Mas não era essa a única semelhança entre uma e outra apresentação. Com 11 anos de diferença, Jorge Jesus vestiu-se exatamente da mesma maneira: fato escuro, camisa branca, gravata vermelha. Falou, sublinhou a vontade de ganhar por ser isso aquilo a que está “habituado”, lembrou o Flamengo mas não quis comentar o substituto que estava a ser apresentado à mesma hora (Domènec Torrent, que disse pensar o jogo como o antecessor), explicou que é agora “conhecido em todo o mundo”, posou para a fotografia da praxe com Vieira e Costa desceu da espécie de palco montado em cima do relvado sintético. Cumprimentou Luisão, que vai integrar a estrutura encarnada como diretor técnico, dirigiu-se depois aos cinco capitães e movimentou-se pelas filas mais recuadas, onde estavam alguns convidados (Júlio António ou Carlos Janela, além de vários vices da Direção) e o advogado Luís Miguel Henrique, antes também de acenar aos jornalistas.

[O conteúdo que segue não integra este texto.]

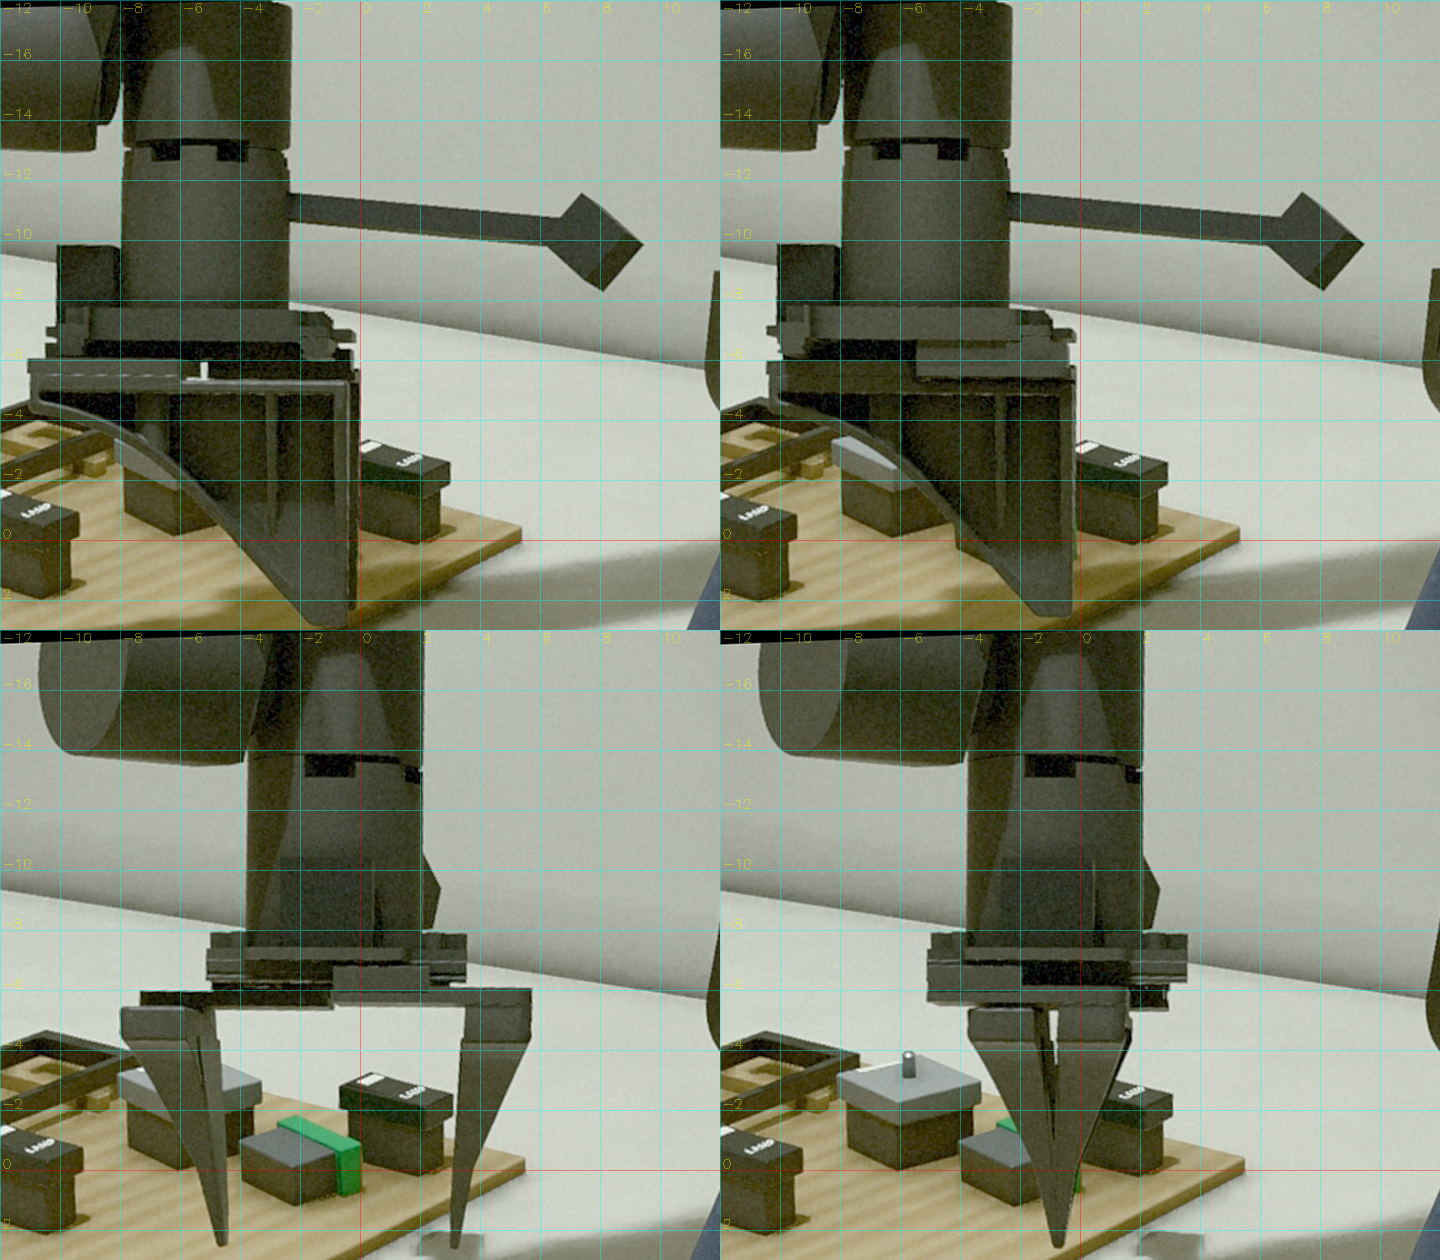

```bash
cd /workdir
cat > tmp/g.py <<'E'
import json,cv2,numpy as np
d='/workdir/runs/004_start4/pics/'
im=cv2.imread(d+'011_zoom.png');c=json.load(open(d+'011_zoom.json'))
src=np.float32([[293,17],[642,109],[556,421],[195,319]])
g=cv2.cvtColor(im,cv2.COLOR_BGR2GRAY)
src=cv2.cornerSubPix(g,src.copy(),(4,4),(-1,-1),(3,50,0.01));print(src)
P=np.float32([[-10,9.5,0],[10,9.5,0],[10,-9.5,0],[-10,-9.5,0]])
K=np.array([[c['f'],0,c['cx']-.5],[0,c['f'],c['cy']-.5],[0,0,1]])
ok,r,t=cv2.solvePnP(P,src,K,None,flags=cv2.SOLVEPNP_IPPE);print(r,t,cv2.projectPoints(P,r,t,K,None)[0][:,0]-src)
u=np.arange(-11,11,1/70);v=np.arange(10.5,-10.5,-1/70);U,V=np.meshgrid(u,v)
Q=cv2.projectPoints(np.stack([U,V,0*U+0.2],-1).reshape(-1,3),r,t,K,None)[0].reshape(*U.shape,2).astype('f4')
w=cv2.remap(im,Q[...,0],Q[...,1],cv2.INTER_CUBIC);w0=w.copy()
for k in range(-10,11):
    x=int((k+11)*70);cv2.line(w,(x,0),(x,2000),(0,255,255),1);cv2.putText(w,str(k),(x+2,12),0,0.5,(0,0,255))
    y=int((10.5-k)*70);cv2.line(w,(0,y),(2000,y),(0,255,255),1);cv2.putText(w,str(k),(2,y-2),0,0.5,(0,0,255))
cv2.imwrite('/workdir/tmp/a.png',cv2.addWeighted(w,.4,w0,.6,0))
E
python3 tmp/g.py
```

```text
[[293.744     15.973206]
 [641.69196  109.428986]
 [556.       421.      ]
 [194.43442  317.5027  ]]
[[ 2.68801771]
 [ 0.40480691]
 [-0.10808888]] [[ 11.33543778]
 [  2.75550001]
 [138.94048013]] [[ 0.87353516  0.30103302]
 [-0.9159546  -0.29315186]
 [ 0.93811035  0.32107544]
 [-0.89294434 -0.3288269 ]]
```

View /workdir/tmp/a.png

À porta do Seixal, além dos aplausos aos jogadores que passaram, saltava à vista a camisola com o nome de Jesus. FILIPE AMORIM/OBSERVADOR

E se dentro do Campus do Seixal o sentimento era de felicidade e tranquilidade, com jazz a tocar antes e depois da apresentação, num ambiente que fazia lembrar um coffee break no lobby de um qualquer hotel, cá fora a sensação era de expectativa. Alguns adeptos, cerca de três dezenas, aguardaram pela entrada dos principais nomes que marcaram presença no evento, com Luisão e o suíço Haris Seferovic a serem os mais aplaudidos. Entre conversas indiscriminadas sobre o regresso do treinador e as opções dos antecessores – “aquilo não é só pôr avançados lá para dentro!”, ouvia-se –, saltava à vista uma camisola: nas costas, ao invés do nome de um jogador, lia-se Jesus. O número, esse, era o 33, o 33.º. O Campeonato conquistado pelo Benfica, em 2014, e o título que deu início ao tetracampeonato alcançado já com Rui Vitória e com Jorge Jesus no rival Sporting.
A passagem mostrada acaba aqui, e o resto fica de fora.